Эттука не было. Он пил с другими вождями дагкта на южной стороне лагеря. Он не заходил к моей матери, пока не возвращался к вечерней еде или не напивался до буйства, или и то и другое вместе. Тафра сидела в своей темно-синей палатке и ткала на станке, вымененном у моуи. Они говорили, что получили его от людей из города, что к западу от гор, где отшумели и закончились войны, оставив после себя только руины.
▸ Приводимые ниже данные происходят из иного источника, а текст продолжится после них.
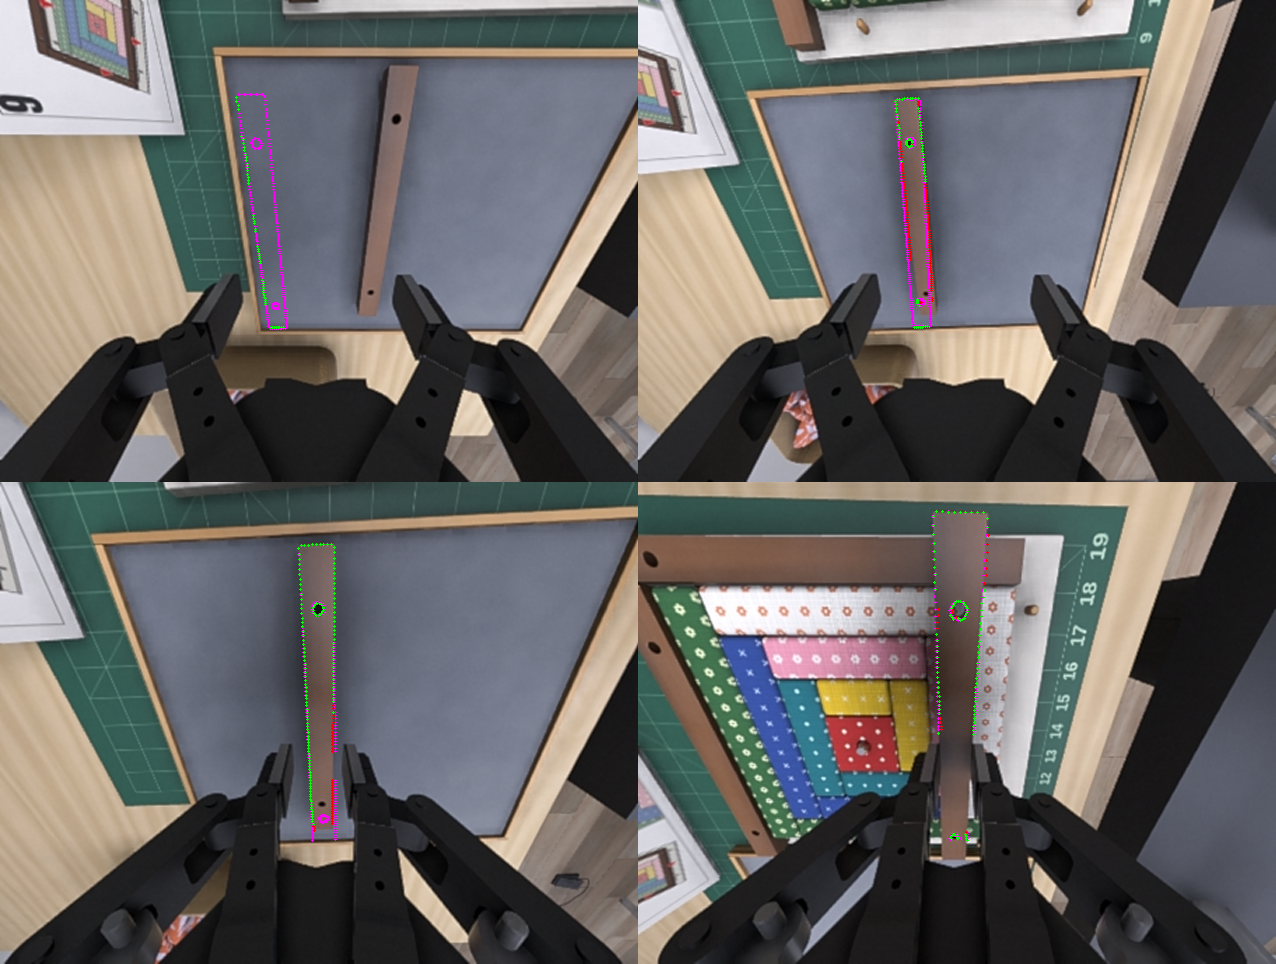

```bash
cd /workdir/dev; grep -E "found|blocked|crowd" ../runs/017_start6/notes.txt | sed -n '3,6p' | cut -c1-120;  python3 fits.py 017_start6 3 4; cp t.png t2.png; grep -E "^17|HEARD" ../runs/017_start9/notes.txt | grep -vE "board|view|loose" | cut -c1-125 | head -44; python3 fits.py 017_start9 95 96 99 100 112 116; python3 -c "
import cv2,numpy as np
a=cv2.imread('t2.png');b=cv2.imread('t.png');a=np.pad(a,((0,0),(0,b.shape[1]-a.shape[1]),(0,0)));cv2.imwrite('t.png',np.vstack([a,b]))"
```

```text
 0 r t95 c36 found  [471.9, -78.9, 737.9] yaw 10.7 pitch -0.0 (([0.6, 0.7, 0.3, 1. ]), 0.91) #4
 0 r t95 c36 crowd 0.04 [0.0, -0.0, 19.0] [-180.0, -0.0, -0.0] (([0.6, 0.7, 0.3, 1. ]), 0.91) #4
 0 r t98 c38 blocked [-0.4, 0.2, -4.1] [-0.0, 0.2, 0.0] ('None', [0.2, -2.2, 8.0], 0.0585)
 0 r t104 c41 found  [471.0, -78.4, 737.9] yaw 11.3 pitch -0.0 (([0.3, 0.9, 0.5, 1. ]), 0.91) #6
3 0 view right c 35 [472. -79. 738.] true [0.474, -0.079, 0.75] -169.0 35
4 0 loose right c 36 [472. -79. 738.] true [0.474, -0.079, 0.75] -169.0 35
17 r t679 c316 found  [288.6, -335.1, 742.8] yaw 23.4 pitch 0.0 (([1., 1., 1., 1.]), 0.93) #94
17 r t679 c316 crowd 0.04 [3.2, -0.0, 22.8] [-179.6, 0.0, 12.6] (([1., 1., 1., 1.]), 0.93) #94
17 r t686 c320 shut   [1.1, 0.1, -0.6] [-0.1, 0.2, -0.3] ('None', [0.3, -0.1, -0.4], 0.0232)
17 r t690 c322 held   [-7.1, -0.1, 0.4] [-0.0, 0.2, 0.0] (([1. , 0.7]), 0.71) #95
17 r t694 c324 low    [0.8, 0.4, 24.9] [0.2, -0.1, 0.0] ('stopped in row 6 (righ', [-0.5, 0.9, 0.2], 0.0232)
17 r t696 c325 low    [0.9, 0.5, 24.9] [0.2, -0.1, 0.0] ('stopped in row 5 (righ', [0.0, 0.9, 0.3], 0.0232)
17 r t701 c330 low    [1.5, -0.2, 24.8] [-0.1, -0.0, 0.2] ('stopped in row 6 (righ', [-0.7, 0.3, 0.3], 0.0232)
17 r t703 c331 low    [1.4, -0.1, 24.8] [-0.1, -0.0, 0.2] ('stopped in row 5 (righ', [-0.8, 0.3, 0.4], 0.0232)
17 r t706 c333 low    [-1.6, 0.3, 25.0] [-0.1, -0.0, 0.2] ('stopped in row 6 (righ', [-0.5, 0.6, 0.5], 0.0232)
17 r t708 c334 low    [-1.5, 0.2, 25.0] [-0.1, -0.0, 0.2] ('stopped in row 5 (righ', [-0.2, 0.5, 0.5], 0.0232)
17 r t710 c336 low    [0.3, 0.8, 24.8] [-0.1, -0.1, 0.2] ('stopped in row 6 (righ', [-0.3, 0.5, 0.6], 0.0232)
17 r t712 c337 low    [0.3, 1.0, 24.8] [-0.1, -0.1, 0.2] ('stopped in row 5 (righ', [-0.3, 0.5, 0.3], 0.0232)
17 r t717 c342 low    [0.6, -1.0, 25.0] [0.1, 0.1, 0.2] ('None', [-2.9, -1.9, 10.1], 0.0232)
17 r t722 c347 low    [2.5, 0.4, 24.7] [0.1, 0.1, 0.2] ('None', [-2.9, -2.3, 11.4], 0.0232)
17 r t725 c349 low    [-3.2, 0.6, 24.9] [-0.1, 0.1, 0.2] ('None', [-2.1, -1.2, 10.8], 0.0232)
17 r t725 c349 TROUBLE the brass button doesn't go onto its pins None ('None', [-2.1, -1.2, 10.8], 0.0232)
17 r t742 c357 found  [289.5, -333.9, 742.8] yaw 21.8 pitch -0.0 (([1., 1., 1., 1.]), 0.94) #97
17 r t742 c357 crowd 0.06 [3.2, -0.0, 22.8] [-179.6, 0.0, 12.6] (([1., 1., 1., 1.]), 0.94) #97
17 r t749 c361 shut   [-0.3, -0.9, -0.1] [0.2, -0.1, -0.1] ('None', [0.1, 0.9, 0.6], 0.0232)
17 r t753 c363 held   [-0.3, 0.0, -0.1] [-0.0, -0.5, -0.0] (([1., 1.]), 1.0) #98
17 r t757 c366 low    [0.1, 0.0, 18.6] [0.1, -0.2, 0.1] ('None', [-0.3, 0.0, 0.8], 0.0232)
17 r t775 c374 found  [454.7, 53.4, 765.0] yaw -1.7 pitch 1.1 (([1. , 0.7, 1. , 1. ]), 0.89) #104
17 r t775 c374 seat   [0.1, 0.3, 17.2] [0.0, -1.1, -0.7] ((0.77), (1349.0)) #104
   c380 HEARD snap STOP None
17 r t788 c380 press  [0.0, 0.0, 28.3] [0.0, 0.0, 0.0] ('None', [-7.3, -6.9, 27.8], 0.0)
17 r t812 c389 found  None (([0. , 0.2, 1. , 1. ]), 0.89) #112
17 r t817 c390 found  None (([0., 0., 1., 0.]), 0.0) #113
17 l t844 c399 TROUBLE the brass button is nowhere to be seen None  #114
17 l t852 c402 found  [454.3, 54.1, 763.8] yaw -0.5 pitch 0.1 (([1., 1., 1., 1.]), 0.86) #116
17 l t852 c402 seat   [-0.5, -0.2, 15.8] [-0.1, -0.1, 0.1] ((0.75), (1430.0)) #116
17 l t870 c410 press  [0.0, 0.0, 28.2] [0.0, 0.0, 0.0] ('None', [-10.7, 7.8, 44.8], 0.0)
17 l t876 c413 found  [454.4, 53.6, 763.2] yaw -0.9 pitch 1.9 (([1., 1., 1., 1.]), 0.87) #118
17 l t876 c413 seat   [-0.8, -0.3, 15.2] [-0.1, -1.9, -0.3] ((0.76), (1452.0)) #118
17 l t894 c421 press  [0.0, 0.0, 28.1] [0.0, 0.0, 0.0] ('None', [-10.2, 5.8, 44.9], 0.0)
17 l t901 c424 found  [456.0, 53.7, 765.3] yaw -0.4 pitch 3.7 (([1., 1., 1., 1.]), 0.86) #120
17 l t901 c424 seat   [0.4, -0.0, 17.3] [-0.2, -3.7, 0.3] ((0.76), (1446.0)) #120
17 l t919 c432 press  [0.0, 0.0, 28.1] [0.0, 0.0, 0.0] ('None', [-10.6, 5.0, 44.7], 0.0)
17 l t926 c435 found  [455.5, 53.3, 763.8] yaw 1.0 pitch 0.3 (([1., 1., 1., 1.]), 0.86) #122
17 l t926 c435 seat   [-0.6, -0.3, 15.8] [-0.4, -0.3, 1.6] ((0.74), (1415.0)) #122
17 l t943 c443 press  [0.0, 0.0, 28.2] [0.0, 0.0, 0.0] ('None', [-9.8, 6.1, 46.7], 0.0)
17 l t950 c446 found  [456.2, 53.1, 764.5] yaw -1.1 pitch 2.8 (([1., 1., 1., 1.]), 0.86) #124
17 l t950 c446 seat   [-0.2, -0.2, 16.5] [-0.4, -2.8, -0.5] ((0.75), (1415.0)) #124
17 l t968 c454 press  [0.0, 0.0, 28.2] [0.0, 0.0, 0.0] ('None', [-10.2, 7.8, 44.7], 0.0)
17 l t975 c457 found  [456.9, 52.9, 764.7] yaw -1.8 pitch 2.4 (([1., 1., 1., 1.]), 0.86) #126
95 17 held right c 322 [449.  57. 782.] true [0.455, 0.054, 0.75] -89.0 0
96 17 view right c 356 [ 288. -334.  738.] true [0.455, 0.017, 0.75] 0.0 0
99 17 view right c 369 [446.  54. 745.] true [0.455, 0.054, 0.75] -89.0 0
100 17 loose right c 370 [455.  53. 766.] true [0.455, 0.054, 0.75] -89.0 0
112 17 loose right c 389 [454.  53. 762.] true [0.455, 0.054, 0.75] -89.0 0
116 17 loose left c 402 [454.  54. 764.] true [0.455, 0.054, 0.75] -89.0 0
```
Война шла между древними городами с незапамятных времен, но это была величественная война, с правилами, как в танце. Потом появился кто-то, кто все изменил. Племена знали об этом из отрывочных рассказов беженцев, которые переходили через горы, чтобы избежать сражений. Одна сказка, сразу подвергнутая сомнению, была о богине, выросшей на земле. Населению племен больше приходилась по вкусу история о могущественном и честолюбивом муже, который втянул города в битву за свои собственные цели, был убит и предоставил войне полыхать самой по себе, неуправляемой и никем не возглавляемой. В первые пять или шесть лет после моего рождения города нападали друг на друга, как умирающие драконы, и были разодраны в клочья. После этого оставшиеся в живых бродяжничали кучками, пираты в своих родных местах, ожесточенные, безумные и безрассудно гордые. Таких банд было больше тысячи, и у каждой своя вера и какой-нибудь сумасшедший командир или принц. Иногда проходил слух об их налете на селения за горами и о том, что они увели в рабство мужчин из племен. Городские господа всегда считали себя выдающимися; никто из людей не был им ровней. Моуи, однако, вели с ними торговлю у сожженных руин, которые жители крарлов называли Эшкир. Городские воины странно выглядели. По слухам, их лица всегда скрывали маски, как у наших женщин, только их маски были из бронзы, железа или даже серебра и золота, хотя одеты они были в шкуры животных и лохмотья. Из потертых поводьев их коней сыпались драгоценные камни, а у лошадей от голода торчали ребра. Рассказывали также байку, будто эти городские мужчины не едят и обладают волшебными силами. Их никогда не видели зимой, потому что проходы были засыпаны глубоким снегом, и в любое время они редко углублялись на восток.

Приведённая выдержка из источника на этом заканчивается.